Home Markets Energy: On The Ropes Again

Energy: On The Ropes Again


If you are putting together a list of the five worst performing groups in 2017, look no further than the S&P 500 Energy Sector. The Index fell 13% in the first half and it hasn’t gotten any better since then.

If you had the misfortune of owning crude, the current per barrel price around $46 has fallen 18%. It wasn’t that long ago that a barrel of crude commanded the fat sum of $105. But then it was only last year it was at a lowly $26.

The energy world has never seen such volatility in prices. Does this mean that traditional and conservative investors should continue to avoid putting money in this area? Great question, let’s take a look.

The Ripple Effect

There are plenty of people cheering over the present state of energy. Oil plays a key role in the determination of other prices. Lower crude means less inflation; perhaps even deflation. This is good for food prices, transportation and just about everything else. For the average consumer it can be like getting more dough in their paycheck.

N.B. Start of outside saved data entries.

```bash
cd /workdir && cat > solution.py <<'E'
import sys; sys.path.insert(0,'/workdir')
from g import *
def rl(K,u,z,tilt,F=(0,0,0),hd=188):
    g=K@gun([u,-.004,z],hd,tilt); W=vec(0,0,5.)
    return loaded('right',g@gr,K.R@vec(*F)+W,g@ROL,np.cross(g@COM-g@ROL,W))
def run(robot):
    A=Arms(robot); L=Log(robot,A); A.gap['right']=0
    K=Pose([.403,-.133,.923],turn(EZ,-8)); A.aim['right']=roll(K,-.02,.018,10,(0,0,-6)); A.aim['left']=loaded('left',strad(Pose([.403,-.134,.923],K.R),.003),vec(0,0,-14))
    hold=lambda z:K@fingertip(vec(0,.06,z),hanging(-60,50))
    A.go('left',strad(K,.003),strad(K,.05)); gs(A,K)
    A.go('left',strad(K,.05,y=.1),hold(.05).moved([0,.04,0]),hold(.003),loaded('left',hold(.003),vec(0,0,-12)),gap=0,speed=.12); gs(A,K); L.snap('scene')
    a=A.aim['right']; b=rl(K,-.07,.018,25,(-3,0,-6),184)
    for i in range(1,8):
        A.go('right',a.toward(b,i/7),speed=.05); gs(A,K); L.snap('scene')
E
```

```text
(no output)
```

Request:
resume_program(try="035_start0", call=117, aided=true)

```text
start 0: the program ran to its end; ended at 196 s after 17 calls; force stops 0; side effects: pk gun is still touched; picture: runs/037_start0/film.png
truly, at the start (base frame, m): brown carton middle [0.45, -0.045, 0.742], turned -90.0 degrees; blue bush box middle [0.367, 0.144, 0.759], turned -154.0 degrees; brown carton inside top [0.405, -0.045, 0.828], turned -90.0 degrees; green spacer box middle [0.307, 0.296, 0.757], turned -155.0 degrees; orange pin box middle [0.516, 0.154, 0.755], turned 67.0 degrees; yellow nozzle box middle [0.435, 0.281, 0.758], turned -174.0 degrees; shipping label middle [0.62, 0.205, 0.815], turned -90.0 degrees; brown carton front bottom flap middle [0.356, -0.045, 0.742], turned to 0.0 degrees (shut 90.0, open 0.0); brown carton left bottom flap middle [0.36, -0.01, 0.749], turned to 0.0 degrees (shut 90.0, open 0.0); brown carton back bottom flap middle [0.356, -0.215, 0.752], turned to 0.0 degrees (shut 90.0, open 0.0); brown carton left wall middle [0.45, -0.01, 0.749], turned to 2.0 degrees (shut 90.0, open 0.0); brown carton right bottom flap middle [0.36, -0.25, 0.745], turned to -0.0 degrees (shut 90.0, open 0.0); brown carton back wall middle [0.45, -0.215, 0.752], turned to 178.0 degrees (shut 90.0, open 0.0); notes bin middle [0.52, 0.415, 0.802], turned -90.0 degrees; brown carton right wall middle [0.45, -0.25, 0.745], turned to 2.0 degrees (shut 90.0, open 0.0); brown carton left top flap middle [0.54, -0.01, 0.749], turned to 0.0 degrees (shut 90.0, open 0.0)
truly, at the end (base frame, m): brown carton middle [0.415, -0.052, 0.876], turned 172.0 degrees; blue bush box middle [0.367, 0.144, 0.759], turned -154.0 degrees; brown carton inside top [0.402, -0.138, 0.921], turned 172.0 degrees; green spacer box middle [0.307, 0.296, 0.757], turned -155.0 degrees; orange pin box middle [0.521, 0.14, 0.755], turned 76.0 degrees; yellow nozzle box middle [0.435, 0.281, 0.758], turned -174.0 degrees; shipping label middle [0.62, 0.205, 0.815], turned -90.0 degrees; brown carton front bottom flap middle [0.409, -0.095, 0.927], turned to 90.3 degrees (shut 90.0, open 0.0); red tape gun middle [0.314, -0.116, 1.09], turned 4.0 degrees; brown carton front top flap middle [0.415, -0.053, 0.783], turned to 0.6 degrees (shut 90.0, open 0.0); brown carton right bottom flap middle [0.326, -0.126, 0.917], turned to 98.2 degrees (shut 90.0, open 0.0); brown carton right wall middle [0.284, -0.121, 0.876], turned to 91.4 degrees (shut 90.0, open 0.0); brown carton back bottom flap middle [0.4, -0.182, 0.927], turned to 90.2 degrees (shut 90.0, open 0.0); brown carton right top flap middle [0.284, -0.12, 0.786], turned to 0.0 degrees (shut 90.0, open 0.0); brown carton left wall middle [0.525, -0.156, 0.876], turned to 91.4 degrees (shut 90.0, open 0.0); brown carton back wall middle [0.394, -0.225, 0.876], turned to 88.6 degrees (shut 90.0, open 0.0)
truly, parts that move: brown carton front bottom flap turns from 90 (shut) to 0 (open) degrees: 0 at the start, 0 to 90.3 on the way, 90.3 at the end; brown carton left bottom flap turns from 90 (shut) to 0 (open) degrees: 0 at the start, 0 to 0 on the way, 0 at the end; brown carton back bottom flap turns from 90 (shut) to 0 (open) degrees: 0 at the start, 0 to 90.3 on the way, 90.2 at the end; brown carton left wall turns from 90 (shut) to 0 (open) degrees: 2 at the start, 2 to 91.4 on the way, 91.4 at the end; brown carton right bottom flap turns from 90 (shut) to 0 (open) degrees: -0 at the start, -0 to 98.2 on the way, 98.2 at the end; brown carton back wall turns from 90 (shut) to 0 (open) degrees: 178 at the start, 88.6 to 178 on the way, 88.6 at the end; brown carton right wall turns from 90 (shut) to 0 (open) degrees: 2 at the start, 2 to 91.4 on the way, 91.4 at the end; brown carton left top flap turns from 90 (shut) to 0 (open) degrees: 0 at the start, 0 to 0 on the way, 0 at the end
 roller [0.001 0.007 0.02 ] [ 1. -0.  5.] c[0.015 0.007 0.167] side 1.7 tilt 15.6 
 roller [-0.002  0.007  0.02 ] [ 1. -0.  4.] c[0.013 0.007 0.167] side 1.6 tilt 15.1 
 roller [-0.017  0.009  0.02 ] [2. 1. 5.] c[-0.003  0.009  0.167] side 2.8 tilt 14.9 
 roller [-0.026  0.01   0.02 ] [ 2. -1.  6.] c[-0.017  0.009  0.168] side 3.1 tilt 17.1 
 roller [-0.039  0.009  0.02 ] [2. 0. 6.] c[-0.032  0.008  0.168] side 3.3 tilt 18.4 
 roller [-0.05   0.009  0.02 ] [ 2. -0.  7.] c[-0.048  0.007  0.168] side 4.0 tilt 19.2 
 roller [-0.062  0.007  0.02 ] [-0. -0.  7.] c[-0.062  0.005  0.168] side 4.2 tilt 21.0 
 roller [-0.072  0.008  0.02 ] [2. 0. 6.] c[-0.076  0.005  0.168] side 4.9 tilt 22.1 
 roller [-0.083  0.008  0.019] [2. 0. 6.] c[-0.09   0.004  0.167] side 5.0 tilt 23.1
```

But investors may not be cheering so fast. Energy earnings are an important component of total corporate earnings. Wall Street is all about earning expectations and one analyst Christine Short who works with Estimaze claims that if oil stays low and energy company earnings are hurt, growth expectations for the market could be cut in half. Let’s hope that Christine turns out to be overly pessimistic.

With new highs being marked nearly every week, this would not be good, to say the least.

Fracking: Disrupting The Global Economy

One of the major causes of crude price volatility is hydraulic fracturing or fracking. You will remember from your college course Fracking 101, what is involved is extracting energy from rock using high-pressure injections of water and chemicals.

Fracking is environmentally very controversial but that has not stopped the industry of buying its way into mainstream America. Sure it has had something to do with the record number of earthquakes in Oklahoma where fracking has been roaring ahead. And there are those questions about the safety of ground water near the drilling fields.

Facts of daily life like earthquakes and poisonous water are the kinds of things that get called fake news. Powerful industries can get away with it. For backers of the fracking phenomenon, it is changing the world on the way to making America great again.

US Reemerging Oil Exporter

In 2014 the United States began exporting oil for the first time in more than 40 years. Output from fracking is what made this possible. It’s no longer places like Eagle Ford Texas or Bakken, North Dakota that are getting investment attention.

Everyday there are announcements from spots in Pennsylvania, Ohio, Kentucky and elsewhere about new energy initiatives.

The economics of hydro fracking are comparatively fast and simple. Compare the time and cost of offshore drilling for energy and you start to appreciate the appeal of fracking.

One of it’s advantages is the low cost and short lead time to the start of production. Whereas offshore exploration might need prices of $60-$90 per barrel, experts have place the trigger price for fracking between $40-$50.

It’s More Complicated

It would be more than a bit naïve to suggest that the entire global energy quotient is determined by fracking. However it is worth noting that over the past two years, the trading range of crude has ranged between $43 and $57 and this matches the trigger price for fracking production.

Any boost to corporate profits this year may not be coming from the energy sector. This is just something to keep in mind when trying to figure out this record high equities market.